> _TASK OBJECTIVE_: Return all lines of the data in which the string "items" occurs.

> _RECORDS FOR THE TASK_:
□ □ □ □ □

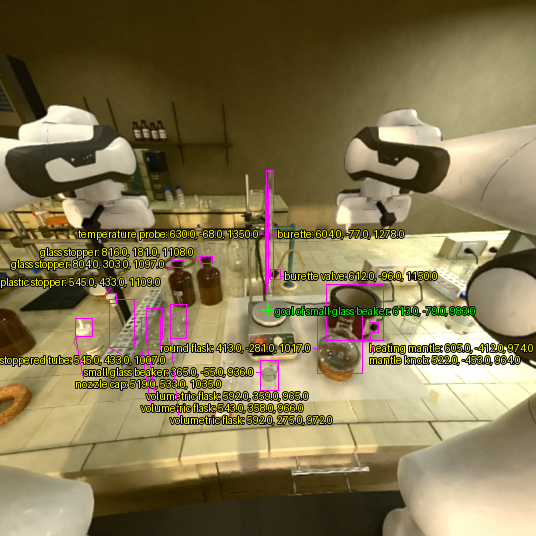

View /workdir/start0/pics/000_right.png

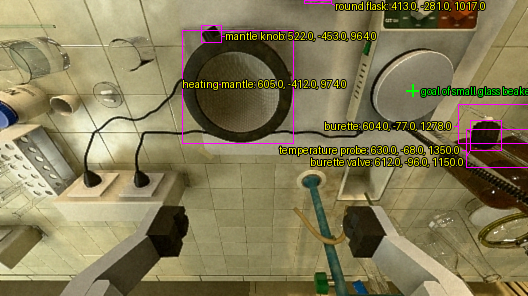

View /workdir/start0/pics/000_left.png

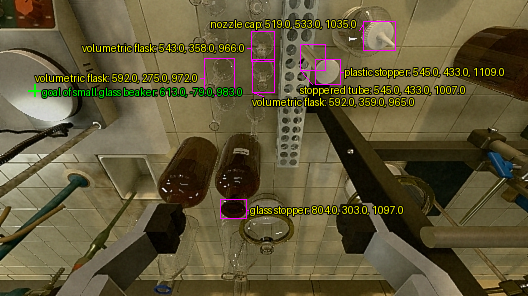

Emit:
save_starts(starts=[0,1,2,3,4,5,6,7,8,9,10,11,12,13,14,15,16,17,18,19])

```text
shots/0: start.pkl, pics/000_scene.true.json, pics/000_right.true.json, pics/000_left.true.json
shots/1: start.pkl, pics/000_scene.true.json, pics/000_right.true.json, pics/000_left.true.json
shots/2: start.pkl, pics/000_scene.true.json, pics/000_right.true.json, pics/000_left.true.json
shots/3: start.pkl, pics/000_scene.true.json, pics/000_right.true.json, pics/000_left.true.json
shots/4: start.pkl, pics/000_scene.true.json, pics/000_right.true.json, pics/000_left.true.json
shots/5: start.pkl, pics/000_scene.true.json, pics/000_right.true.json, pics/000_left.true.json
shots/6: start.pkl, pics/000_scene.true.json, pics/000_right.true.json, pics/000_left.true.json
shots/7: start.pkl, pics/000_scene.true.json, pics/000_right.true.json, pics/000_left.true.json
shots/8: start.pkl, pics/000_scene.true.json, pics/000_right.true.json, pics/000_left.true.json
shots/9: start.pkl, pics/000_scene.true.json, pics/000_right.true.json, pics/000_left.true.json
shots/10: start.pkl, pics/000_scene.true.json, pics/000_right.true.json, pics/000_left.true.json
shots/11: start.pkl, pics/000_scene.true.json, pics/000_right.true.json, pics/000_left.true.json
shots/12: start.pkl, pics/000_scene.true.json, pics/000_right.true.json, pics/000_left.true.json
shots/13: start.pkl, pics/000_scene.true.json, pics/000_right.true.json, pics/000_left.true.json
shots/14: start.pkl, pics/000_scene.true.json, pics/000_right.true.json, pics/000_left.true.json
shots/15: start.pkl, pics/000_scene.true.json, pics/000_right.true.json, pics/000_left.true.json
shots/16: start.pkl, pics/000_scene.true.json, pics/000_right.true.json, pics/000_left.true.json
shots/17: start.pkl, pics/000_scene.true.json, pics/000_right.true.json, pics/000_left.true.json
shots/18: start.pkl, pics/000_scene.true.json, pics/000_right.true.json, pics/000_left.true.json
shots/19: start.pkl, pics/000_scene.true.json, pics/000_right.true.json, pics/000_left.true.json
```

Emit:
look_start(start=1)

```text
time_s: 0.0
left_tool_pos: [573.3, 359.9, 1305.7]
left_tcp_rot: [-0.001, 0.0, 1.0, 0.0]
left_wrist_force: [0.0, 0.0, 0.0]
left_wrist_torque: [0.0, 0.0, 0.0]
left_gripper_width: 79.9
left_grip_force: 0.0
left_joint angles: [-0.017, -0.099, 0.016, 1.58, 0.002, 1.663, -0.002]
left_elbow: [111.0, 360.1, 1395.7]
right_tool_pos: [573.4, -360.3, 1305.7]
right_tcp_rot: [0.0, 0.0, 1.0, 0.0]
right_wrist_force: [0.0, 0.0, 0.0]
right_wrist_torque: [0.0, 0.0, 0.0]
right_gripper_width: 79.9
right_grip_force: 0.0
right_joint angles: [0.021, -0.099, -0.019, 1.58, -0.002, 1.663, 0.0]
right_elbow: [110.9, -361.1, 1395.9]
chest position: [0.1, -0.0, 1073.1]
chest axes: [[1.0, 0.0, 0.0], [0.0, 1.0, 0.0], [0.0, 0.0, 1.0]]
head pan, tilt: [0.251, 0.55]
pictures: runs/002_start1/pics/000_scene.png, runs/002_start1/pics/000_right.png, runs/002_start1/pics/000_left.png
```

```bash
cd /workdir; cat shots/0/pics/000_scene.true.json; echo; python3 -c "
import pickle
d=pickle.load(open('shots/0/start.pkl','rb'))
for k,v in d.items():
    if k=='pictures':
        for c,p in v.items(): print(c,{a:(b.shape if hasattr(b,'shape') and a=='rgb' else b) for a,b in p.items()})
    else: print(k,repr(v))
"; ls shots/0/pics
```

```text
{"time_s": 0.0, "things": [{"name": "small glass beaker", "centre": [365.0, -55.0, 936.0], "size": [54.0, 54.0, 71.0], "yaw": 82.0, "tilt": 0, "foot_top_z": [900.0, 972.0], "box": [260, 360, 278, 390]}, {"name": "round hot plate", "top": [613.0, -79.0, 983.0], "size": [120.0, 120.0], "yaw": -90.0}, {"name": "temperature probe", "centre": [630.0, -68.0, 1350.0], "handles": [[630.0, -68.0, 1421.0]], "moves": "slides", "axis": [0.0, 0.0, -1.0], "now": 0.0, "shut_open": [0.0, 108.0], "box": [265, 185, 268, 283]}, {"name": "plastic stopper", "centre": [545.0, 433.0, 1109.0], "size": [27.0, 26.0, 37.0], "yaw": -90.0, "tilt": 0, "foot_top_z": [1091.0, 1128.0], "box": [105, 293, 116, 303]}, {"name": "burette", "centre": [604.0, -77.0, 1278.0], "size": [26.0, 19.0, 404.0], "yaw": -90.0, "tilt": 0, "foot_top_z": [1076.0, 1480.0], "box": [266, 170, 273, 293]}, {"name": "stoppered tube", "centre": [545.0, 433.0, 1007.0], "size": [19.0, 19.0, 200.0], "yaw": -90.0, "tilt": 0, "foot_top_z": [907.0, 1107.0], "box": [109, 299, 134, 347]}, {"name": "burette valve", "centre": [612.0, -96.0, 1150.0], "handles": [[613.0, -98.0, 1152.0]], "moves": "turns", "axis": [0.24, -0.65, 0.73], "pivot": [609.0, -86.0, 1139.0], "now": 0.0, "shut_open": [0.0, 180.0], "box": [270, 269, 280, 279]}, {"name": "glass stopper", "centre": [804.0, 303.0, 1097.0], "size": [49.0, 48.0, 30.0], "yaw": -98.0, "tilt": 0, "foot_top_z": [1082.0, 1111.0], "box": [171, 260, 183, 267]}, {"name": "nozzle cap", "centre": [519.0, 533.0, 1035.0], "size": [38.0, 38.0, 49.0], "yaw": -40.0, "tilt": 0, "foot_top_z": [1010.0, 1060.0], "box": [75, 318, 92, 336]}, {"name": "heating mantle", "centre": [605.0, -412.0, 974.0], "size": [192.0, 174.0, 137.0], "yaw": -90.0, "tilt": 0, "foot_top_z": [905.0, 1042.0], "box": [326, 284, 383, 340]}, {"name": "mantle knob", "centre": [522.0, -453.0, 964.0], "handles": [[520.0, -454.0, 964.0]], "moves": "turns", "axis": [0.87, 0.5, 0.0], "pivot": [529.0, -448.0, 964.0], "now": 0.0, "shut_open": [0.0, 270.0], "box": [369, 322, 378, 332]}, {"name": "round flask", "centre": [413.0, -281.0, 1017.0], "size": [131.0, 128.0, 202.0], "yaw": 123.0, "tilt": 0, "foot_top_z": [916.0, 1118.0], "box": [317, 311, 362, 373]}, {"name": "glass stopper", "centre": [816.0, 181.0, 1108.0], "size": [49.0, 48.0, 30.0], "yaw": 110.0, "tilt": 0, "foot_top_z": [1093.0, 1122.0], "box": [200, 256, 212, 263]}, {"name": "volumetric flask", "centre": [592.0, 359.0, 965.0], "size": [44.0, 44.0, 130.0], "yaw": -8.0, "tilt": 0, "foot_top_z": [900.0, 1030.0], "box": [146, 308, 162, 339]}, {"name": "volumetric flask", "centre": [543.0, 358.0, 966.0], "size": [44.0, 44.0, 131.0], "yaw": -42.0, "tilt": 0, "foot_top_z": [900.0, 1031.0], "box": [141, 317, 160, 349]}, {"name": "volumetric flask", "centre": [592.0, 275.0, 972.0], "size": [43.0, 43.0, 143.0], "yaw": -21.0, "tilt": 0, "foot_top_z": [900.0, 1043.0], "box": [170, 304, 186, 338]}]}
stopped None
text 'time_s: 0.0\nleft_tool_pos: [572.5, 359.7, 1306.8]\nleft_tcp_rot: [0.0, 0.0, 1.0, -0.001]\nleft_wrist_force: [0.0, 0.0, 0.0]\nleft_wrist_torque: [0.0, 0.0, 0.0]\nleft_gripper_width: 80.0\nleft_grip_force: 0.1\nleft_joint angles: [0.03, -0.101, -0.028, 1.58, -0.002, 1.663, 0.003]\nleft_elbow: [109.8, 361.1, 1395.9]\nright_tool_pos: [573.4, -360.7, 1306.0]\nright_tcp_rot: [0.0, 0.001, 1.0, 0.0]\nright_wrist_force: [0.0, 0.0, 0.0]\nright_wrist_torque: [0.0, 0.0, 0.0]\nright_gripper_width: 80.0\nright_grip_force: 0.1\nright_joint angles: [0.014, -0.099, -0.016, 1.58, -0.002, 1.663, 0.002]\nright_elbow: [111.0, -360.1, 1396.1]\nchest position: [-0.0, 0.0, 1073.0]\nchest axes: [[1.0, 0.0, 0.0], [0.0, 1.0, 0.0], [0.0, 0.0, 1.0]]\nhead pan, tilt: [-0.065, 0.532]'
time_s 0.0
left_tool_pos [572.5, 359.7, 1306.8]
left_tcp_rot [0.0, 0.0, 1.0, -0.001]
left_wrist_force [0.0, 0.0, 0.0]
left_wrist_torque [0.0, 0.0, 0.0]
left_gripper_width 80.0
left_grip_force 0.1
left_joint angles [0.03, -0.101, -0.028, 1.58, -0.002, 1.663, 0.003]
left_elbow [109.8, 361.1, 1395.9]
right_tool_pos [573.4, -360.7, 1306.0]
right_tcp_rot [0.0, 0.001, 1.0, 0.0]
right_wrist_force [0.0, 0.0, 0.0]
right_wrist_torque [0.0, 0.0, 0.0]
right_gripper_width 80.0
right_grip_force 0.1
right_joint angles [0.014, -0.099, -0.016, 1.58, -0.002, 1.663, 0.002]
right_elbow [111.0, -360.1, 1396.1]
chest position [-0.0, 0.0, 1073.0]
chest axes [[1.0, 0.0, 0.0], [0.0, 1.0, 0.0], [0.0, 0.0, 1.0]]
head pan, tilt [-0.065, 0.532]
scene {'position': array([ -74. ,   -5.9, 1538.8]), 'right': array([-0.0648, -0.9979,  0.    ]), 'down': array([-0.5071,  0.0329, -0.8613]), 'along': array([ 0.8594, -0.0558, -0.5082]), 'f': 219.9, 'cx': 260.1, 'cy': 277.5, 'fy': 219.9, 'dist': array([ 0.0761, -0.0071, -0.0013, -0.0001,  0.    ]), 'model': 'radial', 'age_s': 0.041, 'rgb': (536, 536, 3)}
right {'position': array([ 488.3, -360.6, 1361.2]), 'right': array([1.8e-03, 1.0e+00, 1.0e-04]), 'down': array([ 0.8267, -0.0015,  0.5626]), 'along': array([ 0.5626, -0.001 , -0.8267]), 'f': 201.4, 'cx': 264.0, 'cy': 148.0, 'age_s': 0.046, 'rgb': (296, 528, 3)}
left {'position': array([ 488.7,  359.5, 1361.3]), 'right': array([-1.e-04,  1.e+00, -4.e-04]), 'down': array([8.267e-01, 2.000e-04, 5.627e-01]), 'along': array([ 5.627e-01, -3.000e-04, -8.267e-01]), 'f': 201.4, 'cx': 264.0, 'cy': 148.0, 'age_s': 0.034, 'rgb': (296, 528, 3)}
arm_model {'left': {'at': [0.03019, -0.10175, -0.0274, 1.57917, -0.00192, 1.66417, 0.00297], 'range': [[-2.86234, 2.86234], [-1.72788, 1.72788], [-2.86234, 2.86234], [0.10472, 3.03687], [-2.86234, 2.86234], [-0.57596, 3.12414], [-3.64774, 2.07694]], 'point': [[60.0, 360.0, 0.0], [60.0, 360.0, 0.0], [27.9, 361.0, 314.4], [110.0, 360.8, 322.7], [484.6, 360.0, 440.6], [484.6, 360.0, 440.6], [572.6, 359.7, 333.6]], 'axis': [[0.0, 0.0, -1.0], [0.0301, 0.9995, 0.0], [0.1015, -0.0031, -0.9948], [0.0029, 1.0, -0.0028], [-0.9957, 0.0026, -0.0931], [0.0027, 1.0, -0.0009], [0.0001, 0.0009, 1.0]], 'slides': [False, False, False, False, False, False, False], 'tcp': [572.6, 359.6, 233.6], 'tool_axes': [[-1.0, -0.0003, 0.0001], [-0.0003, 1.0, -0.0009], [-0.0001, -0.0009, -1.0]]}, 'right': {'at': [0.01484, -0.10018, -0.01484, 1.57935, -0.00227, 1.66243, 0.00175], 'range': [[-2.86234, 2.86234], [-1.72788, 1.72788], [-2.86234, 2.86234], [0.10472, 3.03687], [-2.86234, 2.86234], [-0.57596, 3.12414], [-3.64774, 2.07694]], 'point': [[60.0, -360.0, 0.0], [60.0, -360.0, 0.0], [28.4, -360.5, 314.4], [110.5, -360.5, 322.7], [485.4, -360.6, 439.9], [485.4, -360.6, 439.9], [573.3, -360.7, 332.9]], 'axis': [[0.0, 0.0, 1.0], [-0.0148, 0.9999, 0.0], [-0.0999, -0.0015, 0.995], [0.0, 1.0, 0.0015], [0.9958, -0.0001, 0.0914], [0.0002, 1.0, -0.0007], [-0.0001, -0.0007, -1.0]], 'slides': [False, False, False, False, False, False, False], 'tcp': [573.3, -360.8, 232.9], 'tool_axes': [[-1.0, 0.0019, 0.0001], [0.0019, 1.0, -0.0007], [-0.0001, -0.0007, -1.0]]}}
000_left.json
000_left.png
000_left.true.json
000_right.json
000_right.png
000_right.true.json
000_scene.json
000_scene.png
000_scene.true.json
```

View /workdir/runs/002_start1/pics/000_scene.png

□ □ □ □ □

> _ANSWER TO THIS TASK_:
for k,v in d.items():
        for c,p in v.items(): print(c,{a:(b.shape if hasattr(b,'shape') and a=='rgb' else b) for a,b in p.items()})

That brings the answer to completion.